Unlike all my friends, I didn't have crushes, I didn't get into silly little fights, and I didn't care to be social. While I've gotten better at hiding it, the facts remain the same. I try to be in relationships, but the several efforts I've made have borne no fruit. I've broken up with all of them because even though I thought it would work, after three weeks with all of them I couldn't withstand it. With one, I lasted five months- when he broke up with me, I was bothered for about two days, then forgot about him.

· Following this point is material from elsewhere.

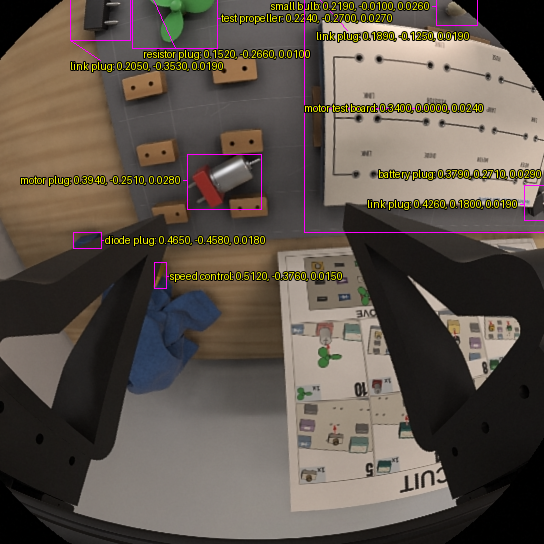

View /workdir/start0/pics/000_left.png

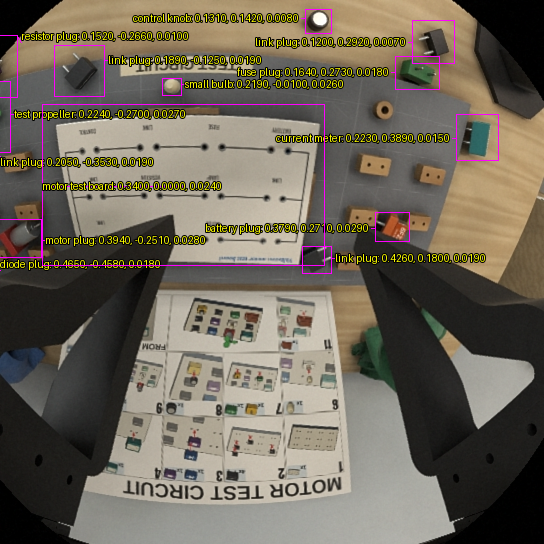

Since about last year, I've become exceedingly interested in psychology, and I've gone into college (currently freshman) as a psych major with a neurological focus on emotional-cognitive processes. It seems my inability to empathize has led me to a lifestyle focused on emotions. My incapacity has led to an obsession. I'm not quite sure if I should just let it go and find a major that wont be so personal and anxiety-ridden, or if I should stay on my path because I feed off of this knowledge, so I know I would prosper. Also, I know I would be working with people with the same focus on emotions as me, so I fear they would see through my facade.